DR PETRYLAK: This patient was a gentleman who had initially presented with a spinal cord compression and had a decompressive laminectomy and then went on hormone therapy and subsequently went on chemotherapy at progression. And then we had a decision as to whether he should go on isotope with samarium or radium-223 chloride or possibly be referred for an MDV-3100 study.
DR LOVE: At that point, was he symptomatic?
DR PETRYLAK: He was symptomatic with pain at that particular point. He had diffuse pain, and he was on narcotic analgesics for that.
So we actually had referred him for treatment with RAD-223. And my predominant logic with that was that he had had an epidural compression before. And I think one of the more unique aspects of the ALSYMPCA trial, on the subgroup analysis, is the fact that there was a reduced rate of spinal cord compression on that particular trial. And I think that this is one of the unique aspects of this drug. This has never been reported with any other Phase III trial, specifically for cord compressions.
DR LOVE: So what happened with this man?
DR PETRYLAK: He was treated. He had some improvement in pain control.
DR LOVE: And what are you thinking in terms of how you might utilize this agent if it’s approved?
DR PETRYLAK: That’s a great question. I certainly am going to use this in patients who may not tolerate chemotherapy, if they’ve had extensive treatment beforehand. But my real question is, should we be moving this up front earlier, before chemotherapy? And again, the questions that we have about sequencing and about bone marrow suppression over time really clearly need to be answered, because we’ve traditionally used isotopes late in these patients to relieve symptoms. And perhaps what we should be doing is making the bone environment unfriendly to cancer cells further implanting and growing. And I think that that’s probably the most fertile area for clinical trial development.
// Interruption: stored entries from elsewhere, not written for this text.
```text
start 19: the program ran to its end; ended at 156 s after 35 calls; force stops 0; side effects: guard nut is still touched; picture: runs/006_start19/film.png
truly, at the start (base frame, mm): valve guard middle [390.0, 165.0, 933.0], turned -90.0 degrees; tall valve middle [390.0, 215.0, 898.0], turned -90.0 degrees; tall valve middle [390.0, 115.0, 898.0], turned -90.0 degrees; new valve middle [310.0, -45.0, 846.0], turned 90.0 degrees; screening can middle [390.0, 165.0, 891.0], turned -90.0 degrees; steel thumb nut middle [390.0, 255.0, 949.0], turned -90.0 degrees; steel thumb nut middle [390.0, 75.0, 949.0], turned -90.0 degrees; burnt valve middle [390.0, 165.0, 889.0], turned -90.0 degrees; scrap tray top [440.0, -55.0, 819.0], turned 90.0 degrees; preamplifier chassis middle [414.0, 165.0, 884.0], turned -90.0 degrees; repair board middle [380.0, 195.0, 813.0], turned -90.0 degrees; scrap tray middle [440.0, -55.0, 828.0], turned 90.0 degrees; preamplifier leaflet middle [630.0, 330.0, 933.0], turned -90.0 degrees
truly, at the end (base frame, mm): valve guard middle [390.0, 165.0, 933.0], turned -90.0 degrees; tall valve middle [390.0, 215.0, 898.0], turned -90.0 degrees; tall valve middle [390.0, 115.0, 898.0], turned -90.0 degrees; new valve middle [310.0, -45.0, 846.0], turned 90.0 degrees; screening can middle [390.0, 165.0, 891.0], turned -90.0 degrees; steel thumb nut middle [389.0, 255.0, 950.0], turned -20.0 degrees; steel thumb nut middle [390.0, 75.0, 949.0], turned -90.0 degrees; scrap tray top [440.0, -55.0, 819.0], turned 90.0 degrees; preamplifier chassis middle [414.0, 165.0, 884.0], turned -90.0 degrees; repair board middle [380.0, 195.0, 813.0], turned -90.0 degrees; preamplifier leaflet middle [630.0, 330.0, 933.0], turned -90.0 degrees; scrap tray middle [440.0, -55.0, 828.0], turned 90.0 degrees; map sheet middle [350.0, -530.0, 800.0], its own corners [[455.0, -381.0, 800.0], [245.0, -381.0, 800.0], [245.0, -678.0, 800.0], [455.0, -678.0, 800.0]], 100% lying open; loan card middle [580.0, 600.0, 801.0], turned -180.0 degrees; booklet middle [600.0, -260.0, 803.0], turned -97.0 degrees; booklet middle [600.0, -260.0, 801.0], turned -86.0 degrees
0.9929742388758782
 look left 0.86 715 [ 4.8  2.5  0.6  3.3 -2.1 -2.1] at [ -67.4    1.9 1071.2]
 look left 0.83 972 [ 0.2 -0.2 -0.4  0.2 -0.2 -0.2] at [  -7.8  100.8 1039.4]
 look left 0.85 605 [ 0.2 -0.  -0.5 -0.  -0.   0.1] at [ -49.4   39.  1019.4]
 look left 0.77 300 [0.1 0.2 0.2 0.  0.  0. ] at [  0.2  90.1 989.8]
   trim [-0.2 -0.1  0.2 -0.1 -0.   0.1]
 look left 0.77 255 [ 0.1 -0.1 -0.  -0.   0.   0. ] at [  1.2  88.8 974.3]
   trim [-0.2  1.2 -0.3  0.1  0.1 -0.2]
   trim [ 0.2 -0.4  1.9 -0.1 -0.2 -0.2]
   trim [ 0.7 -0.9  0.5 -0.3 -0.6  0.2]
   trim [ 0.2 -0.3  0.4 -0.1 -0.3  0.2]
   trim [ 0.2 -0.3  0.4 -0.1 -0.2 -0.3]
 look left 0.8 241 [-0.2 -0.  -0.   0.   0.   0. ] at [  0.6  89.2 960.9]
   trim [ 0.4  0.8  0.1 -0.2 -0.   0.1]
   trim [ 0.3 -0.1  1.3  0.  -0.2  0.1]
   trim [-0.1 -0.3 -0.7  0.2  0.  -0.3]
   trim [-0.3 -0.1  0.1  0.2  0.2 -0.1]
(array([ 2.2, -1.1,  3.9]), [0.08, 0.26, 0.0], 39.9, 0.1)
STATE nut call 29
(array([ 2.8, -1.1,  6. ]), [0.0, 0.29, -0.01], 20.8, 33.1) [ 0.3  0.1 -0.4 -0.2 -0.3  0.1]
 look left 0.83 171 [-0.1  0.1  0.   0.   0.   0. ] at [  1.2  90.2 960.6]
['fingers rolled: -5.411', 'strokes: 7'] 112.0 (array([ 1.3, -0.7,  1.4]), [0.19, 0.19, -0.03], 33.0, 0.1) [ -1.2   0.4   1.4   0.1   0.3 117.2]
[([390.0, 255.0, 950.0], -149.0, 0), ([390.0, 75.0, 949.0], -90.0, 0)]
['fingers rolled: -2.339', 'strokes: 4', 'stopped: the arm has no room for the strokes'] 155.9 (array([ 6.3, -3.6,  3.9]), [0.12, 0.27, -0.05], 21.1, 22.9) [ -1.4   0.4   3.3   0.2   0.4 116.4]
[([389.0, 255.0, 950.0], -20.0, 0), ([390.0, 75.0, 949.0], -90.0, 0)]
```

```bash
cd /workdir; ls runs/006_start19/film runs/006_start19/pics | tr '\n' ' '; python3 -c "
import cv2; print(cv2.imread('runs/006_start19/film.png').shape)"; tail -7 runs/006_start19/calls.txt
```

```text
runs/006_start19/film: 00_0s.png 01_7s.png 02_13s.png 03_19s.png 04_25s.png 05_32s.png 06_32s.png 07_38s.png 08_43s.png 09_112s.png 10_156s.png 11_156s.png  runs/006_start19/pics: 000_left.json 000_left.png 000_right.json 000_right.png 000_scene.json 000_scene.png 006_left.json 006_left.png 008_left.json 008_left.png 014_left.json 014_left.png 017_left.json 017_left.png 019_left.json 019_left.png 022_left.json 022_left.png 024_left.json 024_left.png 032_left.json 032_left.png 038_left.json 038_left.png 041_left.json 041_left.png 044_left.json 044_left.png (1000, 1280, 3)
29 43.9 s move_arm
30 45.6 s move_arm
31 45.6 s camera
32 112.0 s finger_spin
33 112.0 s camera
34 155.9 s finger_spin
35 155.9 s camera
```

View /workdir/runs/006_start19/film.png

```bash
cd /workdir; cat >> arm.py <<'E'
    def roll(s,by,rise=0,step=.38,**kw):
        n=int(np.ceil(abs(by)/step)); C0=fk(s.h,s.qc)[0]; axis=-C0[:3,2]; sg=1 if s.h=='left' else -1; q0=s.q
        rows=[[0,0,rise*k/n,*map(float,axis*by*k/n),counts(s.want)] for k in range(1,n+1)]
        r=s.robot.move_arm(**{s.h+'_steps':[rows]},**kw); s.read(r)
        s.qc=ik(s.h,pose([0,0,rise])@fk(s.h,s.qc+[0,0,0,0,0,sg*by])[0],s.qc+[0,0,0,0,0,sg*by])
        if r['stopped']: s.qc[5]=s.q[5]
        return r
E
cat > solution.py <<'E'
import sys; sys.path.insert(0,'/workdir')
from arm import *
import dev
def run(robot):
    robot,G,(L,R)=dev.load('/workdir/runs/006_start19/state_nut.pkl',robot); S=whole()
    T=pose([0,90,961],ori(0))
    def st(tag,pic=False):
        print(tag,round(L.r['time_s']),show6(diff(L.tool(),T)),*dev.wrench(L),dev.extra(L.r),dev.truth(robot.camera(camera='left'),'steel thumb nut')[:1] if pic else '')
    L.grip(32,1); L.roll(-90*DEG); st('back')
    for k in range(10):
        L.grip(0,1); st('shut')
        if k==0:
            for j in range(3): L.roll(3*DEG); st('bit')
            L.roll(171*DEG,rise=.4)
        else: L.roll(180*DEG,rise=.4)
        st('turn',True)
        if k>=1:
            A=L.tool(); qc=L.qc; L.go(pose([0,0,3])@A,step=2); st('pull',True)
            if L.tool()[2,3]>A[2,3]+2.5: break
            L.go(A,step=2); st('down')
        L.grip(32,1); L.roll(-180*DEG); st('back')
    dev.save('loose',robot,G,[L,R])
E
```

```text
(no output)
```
DR LOVE: Matt, what are you thinking in terms of how you might want to use this?
DR SMITH: This was a study in patients who were late. The median survival in both arms was around a year. So this was a very high-risk patient population. I envision using it in patients who progress on chemotherapy or who are taking a holiday from chemotherapy, if they had a good response. Remember, these are 6 monthly treatments as the planned treatment duration, so in order to achieve patient benefit you’re going to try to treat the patient for about 6 months. So you want to look at the patients who have that window of time to do so. I think it is a reasonable therapeutic option for patients who are poor candidates for chemotherapy. I do worry about that as a regulatory issue, and I look forward to seeing how the FDA reviews that.
From a clinical perspective, though, it is a real and practical problem. There’s a substantial subset of patients who are too old and frail to safely receive chemotherapy, and there are some patients who just choose not to receive chemotherapy. But I would envision it, preferentially, using it in patients who have progressed on chemotherapy or who are on a holiday from chemotherapy and certainly would use it primarily or exclusively in patients with bone-only or bone-dominant disease.